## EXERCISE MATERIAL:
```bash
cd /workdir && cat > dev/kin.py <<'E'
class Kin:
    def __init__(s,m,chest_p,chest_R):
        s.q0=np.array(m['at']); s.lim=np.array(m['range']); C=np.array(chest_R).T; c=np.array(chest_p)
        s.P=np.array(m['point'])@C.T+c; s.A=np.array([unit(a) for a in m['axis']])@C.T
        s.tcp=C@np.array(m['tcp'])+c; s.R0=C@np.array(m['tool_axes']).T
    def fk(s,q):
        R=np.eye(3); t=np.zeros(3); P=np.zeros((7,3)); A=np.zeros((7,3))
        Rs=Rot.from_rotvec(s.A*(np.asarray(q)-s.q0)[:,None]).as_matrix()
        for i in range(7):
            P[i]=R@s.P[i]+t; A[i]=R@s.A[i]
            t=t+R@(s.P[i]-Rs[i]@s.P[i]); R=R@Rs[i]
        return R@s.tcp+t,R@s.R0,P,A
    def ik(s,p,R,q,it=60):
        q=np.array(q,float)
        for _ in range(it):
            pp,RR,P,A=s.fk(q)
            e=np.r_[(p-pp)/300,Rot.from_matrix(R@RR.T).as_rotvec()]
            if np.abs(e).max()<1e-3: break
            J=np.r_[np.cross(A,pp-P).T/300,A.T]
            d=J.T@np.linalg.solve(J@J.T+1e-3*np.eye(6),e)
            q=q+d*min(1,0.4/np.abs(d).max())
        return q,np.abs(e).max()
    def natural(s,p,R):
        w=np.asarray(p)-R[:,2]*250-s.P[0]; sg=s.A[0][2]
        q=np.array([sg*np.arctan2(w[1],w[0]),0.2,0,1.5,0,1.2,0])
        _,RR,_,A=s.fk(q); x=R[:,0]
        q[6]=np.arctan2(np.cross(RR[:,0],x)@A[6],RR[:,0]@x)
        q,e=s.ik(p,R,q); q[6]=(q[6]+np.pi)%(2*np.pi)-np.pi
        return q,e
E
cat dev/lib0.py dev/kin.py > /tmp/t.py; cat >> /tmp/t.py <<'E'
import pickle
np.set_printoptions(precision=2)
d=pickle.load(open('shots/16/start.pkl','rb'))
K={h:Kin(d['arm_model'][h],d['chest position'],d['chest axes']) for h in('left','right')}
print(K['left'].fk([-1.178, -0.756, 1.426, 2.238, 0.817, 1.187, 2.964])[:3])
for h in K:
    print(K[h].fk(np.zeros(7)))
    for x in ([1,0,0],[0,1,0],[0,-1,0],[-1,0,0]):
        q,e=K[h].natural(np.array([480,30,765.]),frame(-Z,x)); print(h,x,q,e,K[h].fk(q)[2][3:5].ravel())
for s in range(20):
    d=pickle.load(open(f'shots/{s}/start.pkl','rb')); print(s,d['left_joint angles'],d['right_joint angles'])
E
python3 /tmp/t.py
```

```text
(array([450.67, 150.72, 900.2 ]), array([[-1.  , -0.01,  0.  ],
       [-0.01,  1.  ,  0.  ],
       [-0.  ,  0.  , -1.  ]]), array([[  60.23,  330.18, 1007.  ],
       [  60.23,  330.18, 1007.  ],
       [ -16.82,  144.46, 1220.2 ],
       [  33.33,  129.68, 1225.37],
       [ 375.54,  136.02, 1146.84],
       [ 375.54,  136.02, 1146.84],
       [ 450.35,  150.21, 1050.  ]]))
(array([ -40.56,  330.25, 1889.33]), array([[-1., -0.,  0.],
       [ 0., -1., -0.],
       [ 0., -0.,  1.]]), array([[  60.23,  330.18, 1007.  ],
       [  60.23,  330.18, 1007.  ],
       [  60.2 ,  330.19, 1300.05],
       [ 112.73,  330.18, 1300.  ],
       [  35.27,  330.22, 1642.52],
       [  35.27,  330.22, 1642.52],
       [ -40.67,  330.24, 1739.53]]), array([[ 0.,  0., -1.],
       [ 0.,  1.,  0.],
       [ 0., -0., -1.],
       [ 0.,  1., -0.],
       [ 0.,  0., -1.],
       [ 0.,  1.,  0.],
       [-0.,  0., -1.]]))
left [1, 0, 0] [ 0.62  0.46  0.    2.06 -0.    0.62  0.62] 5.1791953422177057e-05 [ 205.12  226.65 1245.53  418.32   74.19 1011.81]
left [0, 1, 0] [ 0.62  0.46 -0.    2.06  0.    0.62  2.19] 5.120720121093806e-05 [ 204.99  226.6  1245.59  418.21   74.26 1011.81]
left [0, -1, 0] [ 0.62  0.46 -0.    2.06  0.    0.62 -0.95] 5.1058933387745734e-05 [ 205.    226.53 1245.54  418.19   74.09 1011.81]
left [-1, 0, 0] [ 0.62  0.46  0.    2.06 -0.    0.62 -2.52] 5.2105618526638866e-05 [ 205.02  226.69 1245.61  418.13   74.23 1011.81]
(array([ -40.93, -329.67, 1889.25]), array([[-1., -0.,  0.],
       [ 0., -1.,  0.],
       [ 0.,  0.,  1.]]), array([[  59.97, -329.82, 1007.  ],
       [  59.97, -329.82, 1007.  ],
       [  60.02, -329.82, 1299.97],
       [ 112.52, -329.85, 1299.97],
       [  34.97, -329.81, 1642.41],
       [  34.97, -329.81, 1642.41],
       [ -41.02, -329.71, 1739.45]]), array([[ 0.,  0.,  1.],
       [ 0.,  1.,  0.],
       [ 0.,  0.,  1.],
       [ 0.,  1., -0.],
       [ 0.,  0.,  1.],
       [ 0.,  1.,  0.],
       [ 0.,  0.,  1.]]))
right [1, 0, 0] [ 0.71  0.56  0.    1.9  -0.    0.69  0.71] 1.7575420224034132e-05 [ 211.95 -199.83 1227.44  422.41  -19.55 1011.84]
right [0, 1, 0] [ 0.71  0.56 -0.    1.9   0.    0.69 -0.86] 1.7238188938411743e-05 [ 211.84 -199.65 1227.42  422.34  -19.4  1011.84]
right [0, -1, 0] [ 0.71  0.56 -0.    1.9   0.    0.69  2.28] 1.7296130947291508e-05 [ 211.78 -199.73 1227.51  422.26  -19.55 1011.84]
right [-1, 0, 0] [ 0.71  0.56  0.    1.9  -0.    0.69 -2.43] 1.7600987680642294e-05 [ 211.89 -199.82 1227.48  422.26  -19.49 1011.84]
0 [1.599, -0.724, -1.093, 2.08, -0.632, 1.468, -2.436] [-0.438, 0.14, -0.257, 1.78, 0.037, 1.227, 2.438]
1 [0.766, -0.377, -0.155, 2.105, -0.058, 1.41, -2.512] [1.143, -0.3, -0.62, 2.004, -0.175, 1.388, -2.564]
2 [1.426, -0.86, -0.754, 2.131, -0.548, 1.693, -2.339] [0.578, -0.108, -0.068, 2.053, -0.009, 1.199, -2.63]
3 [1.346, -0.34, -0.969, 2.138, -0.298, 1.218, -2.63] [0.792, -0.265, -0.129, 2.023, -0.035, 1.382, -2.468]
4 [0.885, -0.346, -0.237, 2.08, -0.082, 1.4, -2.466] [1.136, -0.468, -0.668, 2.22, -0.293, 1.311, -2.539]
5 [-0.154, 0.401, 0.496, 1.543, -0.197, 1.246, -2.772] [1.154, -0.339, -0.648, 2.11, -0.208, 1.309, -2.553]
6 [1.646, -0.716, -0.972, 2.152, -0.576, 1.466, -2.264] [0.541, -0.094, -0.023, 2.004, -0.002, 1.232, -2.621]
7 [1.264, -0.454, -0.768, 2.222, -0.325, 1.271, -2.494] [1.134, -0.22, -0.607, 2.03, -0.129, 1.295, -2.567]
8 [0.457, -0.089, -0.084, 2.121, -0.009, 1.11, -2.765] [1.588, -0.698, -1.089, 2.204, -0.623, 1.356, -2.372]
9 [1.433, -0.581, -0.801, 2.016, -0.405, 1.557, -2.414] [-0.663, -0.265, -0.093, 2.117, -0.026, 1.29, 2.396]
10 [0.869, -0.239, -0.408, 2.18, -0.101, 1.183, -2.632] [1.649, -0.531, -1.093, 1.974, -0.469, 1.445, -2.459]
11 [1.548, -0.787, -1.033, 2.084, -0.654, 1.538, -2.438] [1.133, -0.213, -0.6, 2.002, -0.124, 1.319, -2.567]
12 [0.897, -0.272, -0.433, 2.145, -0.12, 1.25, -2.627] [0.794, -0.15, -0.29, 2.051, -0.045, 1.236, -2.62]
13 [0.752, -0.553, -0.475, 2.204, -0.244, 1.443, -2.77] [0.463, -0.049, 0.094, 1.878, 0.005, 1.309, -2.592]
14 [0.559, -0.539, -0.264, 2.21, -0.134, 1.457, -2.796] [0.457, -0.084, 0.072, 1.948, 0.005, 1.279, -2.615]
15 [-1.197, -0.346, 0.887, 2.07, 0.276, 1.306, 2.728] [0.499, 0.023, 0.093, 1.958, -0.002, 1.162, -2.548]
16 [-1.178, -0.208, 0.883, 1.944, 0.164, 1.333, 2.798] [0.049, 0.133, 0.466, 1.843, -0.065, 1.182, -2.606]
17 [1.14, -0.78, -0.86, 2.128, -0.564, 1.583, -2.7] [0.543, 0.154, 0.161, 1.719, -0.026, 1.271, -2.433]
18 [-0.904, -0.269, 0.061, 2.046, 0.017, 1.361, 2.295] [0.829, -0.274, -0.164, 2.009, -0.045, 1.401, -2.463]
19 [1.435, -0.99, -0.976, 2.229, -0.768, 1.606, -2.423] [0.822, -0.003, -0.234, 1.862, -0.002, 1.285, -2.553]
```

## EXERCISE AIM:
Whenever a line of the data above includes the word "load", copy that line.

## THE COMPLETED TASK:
d=pickle.load(open('shots/16/start.pkl','rb'))
    d=pickle.load(open(f'shots/{s}/start.pkl','rb')); print(s,d['left_joint angles'],d['right_joint angles'])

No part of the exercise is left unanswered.